The Federation of Indian Airlines (which represents IndiGo, Air India and SpiceJet) wrote a letter to the government on March 20 seeking action in this regard.
“The financial impact of the directive on airlines will be significant and will force airlines to recoup lost revenue through fare increases. As a result, all passengers, including those who may not wish to pre-select their seats, will pay higher fares,” it said.
Airline prices are soaring amid tensions in the Middle East
The US-Iran war caused an oil shortage, causing air turbine fuel prices to rise more than 100% to more than ₹2 lakh per kiloliter on April 1 in India. This comes at a time when airlines are being forced to close key routes due to airspace closures in the middle of the war.
As a result, most Indian carriers have introduced a fuel surcharge that currently ranges from ₹199 to ₹18,000 depending on the route.

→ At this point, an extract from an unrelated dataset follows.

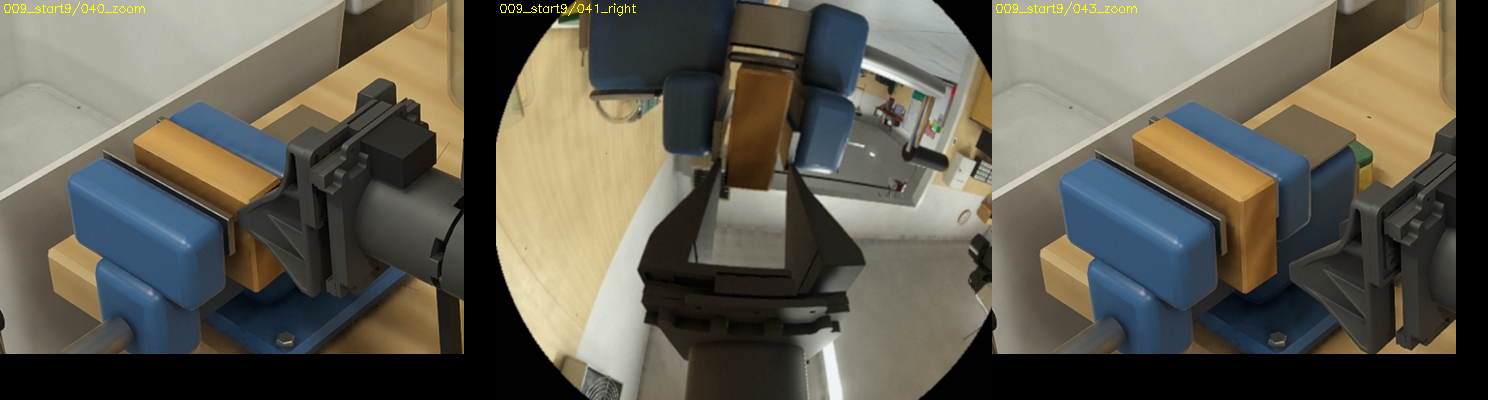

In a move to protect domestic aviation from a sharp global fuel shock, the government has capped aviation turbine fuel (ATF) price hikes for domestic airlines at 25%, even as international benchmarks indicated a potential increase of more than 100%.
Key things
- The government’s original mandate aimed to ensure fair access for passengers by requiring airlines to allocate 60% of free seats.
- Airlines have expressed concern that the directive will lead to higher ticket prices for all passengers.
- The government’s decision to scrap the plan highlights the need for careful consideration of operational impacts and tariff structure in the airline industry.